Hatte ich gerade eben am Bahnsteig noch überlegt, warum ich wieder einmal ohne mein schützendes Jöppchen unterwegs sein konnte, begannen meine Transpirationsschwierig-keiten quasi mit dem Einstieg in die Bahn. Nun, was soll ich sagen, sofort schossen mir alle validen Fluchtwege durchs Hirn. Zuerst probierte ich Wagen 28, kein Erfolg. Dort war die Klimaanlage auch ausgefallen.
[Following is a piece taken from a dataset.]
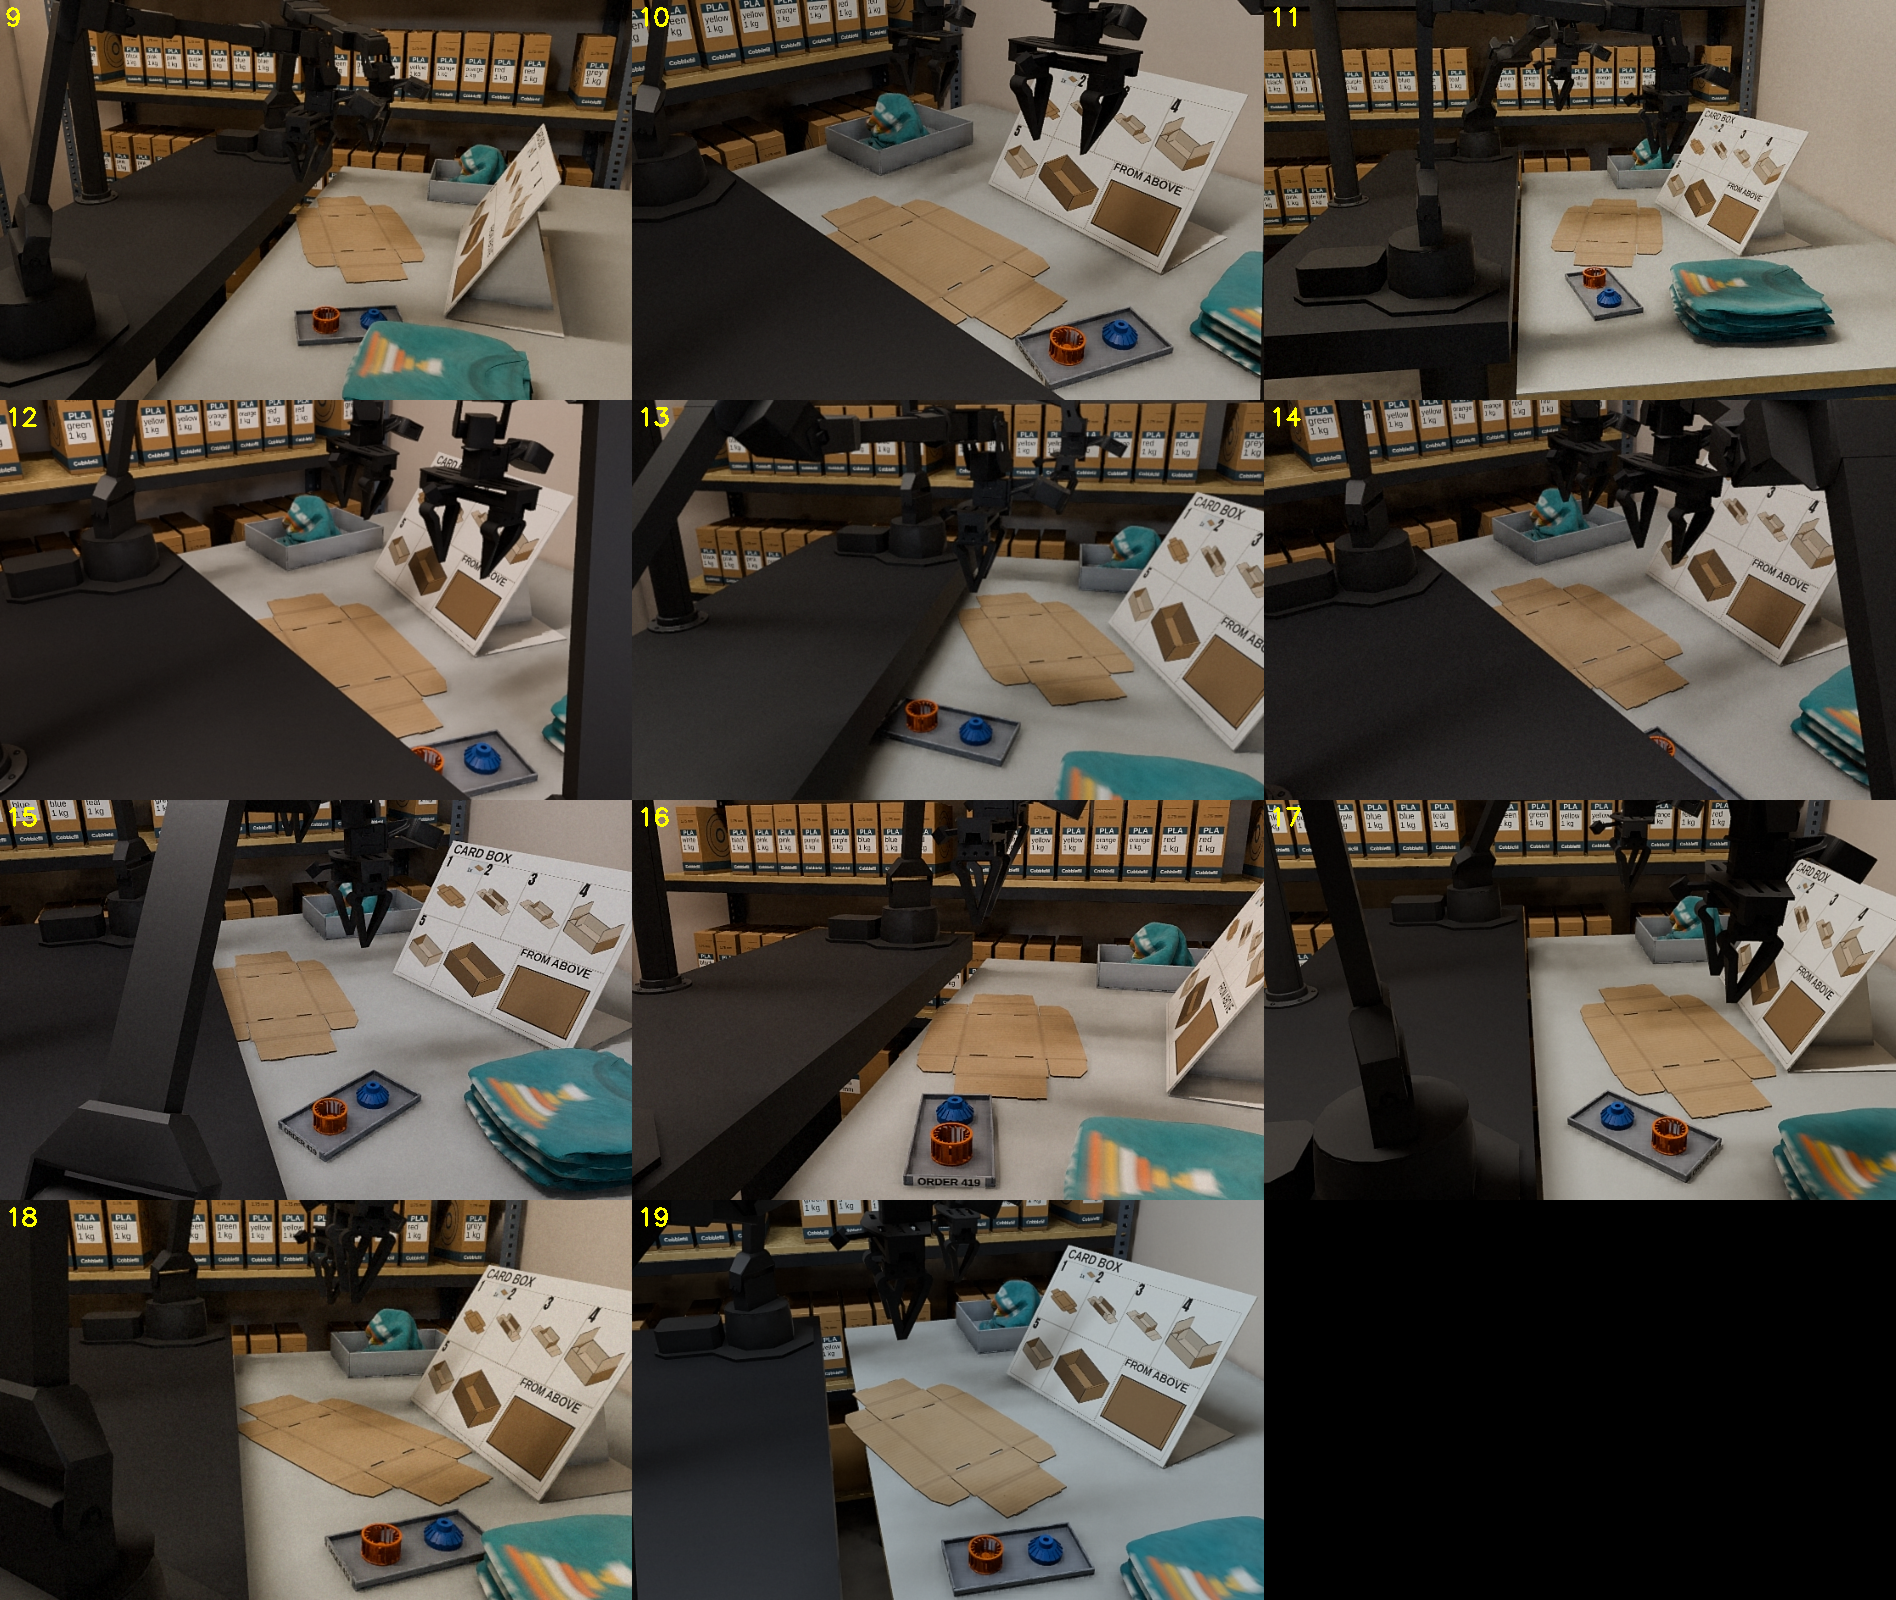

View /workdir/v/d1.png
Gleiches vermeldeten die Wagen 26 und 25. Höhepunkt dieser Aktion war das beruhigende Lächeln des schweißgebadeten Zugbegleiters, der den Fahrgästen statt eines kühlen Wassers die letzten Meldungen des „Handelsblatt“ anbot.

Vielleicht unterlag er der absurden Annahme, dass das Temperaturempfinden der Passagiere sich direkt proportional zum aktuellen Dow-Jones Index verhält. Ich brauchte sofort Informationen, wann ich dieser Hölle entfliehen könne. Zurück auf meinem Platz suchte ich verzweifelt nach dem „Faltblatt Ihr Fahrplaner“, das ausgerechnet an meinem Platz in 3 verschiedenen Versionen Vorlag. Wahrscheinlich soll sich der geneigte Fahrgast selbst heraussuchen, in welchem Zug auf welcher Strecke er sich gerade befindet.

Hier würde ich gerne mit einem Verbesserungsvorschlag aufwarten. Bitte liebe Bahnfee, leg doch eines Deiner Kursbücher an jedem Platz aus. Dann sind die Zugbegleiter auch nicht mehr so überfordert, mit dem Heraussuchen der nächsten Verbindung bei Verspätungen. Als ich also nach dem Zeitpunkt des nächsten Halts suchte, fiel mir eine Werbung der Bundesregierung auf, die mir mitteilte, das meine 40°C Wäsche wohl zur Klimakatastrophe führen wird. Daneben waren auch mein Auto, meine Gastherme und mein Computer aufgeführt. Diesem Dilemma könne nur entgehen, wer regelmäßig Bahnfahren würde. Eine zweite Welle des Begreifens begrub mich unter sich und ich purzelte mental einmal mehr durch den Strudel, den sie im Vorbeirauschen in meinem Hirn hinterließ.

Liebe Bahnfee, ich habe verstanden. Du kannst die Klimaanlage wieder einschalten. Mir ist bewusst, das es bald überall zu warm sein wird und das ich persönlich daran Anteil habe. Ich habe es begriffen und auch verinnerlicht. Ich will auch nie wieder Auto fahren. Aber bitte, bitte, bitte schalte die verdammte Klimaanlage in diesem verdammten Abteil im verdammten Wagen dieses verdammten Zuges wieder ein.